After the baby died the house seemed dark
And cold, as if the sun had passed it by,
Even though the month was June, and not a cloud
Troubled the brightness of the golden sky.
And it was, oh! so lonely and so still.
The kitten, undisturbed, curled on the floor,
And fifty times a day with questioning eyes
The old house-dog came to the open door,
And looked as if he said: “Why, where is Nell―
The little girl that used to play with me?
And pull my curls, and clasp my faithful neck
With tender, loving arms―where can she be?”
There was a new note in the plaintive song
Her pet canary sang all day to me―
A note that said: “That little merry girl,
Whose laugh was music sweet―where can she be?”

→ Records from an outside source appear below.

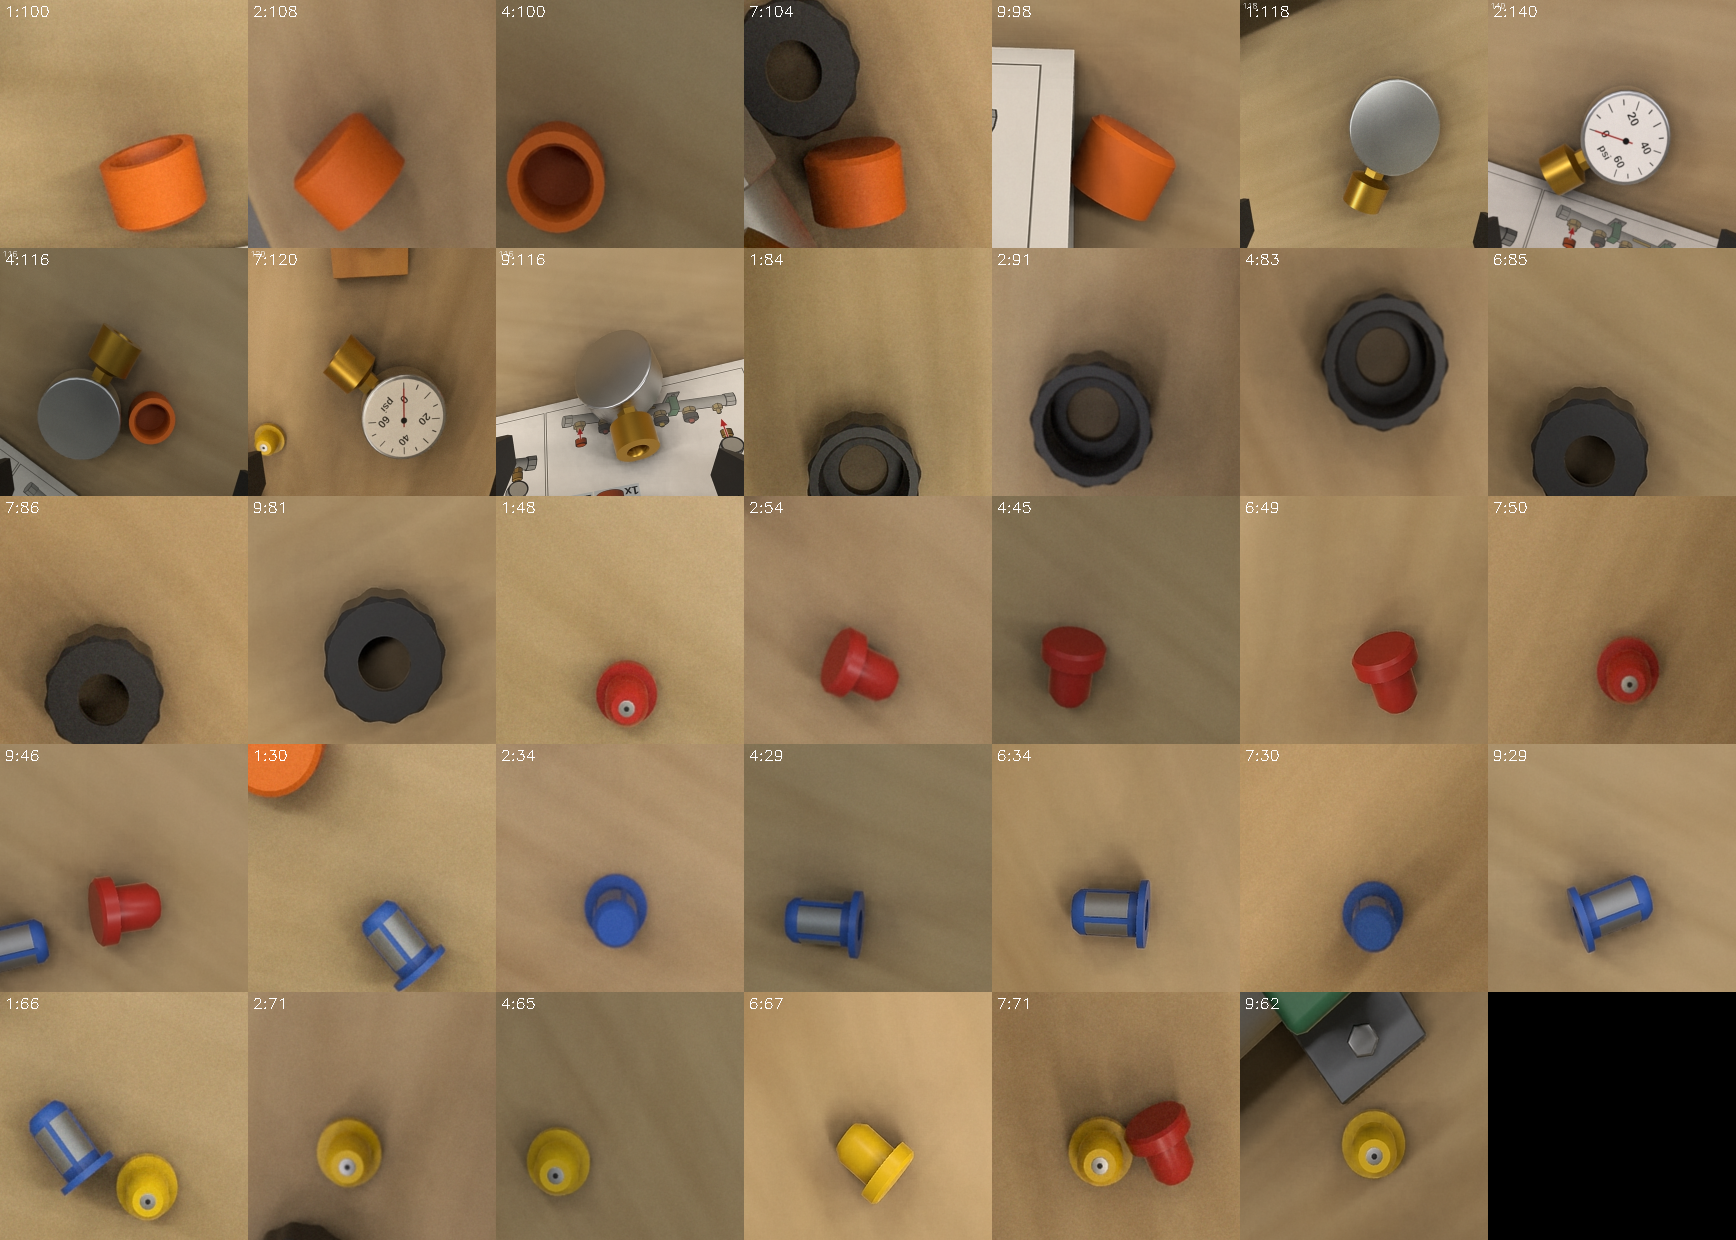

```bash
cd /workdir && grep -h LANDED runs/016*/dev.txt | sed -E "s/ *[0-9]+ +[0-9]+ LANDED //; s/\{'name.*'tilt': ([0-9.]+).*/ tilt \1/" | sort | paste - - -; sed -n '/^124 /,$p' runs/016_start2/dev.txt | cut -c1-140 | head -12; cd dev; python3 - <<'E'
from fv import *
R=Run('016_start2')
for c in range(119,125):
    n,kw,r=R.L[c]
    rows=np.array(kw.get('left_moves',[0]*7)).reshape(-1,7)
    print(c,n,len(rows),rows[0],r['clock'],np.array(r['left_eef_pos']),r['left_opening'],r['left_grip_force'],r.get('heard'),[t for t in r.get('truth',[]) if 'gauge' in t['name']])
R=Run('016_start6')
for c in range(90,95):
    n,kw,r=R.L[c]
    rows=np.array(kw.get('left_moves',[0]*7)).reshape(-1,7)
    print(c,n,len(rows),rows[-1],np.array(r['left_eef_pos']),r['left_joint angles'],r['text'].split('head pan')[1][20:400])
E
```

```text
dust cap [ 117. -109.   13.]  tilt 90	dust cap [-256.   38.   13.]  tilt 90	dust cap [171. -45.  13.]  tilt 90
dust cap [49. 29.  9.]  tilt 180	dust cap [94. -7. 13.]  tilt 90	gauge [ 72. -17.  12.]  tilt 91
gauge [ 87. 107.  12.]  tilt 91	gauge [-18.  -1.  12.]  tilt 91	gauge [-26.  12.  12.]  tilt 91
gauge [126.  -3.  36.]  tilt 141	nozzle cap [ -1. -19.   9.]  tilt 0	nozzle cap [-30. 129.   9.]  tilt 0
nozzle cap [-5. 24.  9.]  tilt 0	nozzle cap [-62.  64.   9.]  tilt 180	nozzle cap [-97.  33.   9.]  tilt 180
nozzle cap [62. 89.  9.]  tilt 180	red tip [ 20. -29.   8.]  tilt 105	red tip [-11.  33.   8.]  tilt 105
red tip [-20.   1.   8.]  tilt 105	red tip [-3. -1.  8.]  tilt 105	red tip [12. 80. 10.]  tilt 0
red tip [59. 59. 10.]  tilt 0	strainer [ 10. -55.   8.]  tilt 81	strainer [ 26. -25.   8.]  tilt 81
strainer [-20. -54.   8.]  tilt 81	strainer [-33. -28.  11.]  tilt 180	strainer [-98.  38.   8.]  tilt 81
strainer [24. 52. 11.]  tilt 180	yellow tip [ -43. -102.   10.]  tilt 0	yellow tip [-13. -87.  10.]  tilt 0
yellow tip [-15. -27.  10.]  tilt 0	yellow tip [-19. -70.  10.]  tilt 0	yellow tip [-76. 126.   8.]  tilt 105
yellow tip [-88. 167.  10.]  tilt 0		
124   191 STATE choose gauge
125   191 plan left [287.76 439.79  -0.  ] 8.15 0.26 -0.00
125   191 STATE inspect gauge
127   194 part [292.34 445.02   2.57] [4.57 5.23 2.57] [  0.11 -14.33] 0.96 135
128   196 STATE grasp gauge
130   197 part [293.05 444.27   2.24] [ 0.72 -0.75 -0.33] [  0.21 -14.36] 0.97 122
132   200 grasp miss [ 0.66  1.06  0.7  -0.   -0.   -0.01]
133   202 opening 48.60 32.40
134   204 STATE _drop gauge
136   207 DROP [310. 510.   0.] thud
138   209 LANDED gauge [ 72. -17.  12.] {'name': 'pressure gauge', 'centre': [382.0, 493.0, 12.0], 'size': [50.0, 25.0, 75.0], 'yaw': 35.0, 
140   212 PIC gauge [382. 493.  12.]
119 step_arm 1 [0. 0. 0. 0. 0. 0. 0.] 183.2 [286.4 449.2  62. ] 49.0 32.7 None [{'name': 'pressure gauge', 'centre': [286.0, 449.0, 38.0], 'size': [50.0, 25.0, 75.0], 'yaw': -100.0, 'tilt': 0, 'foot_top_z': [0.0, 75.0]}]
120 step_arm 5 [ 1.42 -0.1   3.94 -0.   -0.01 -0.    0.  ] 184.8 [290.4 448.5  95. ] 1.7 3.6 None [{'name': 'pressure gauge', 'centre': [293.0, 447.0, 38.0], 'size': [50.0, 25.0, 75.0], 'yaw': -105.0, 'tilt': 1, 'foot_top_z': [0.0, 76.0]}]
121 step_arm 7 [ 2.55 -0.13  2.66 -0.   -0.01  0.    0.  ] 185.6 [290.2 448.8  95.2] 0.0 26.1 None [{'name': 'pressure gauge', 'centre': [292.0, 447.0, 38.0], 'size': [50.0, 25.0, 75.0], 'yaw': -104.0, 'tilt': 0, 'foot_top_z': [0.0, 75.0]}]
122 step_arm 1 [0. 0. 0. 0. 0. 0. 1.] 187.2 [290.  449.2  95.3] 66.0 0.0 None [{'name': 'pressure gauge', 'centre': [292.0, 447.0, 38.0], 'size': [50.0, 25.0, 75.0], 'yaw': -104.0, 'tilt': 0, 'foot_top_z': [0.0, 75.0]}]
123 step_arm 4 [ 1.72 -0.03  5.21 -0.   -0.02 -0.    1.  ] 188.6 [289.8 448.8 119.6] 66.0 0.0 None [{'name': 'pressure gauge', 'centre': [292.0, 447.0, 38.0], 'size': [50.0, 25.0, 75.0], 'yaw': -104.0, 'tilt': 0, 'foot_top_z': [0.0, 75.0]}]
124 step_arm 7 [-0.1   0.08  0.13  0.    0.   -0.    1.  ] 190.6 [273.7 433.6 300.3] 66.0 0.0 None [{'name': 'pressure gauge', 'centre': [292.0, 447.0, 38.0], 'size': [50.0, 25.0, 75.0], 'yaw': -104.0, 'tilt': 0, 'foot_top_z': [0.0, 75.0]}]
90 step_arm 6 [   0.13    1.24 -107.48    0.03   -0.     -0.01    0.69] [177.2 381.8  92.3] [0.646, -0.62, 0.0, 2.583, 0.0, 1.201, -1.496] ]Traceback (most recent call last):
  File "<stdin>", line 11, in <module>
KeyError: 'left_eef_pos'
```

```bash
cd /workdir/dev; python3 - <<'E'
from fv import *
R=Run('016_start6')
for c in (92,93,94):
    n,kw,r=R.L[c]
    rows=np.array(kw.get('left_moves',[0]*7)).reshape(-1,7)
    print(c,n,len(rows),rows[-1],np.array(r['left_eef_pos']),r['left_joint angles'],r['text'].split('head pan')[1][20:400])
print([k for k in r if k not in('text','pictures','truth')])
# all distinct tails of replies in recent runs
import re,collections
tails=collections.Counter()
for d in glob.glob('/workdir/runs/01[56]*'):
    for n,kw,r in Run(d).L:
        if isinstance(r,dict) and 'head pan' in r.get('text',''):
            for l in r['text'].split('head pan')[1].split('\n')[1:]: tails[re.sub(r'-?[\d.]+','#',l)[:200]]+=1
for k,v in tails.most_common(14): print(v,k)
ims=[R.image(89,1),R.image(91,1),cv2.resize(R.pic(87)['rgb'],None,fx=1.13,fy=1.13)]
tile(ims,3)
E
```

The very wind that blew from off the hills
Stole grieving thro’ the house, most lonesomely,
And sighed: “Where are the tangled curls I tossed,
The warm red cheeks I cooled―where can they be?”
Her doll sleeps in its little snowy bed―
Her oldest, shabbiest doll she loved the best―
Just as she “tucked it in” the last, last time,
With many a pat and kiss upon it pressed.
And oh, how often every day the tears
Come leaping up to my poor, aching eyes,
And I go groping blindly to that bed,
That tiny bed where her “dear dolly” lies,
And lay my face close to its battered face,
Which her dear tears and kisses washed like rain―
Yet mindful not to change one bit of lace―
And weep and sob, and weep and sob again.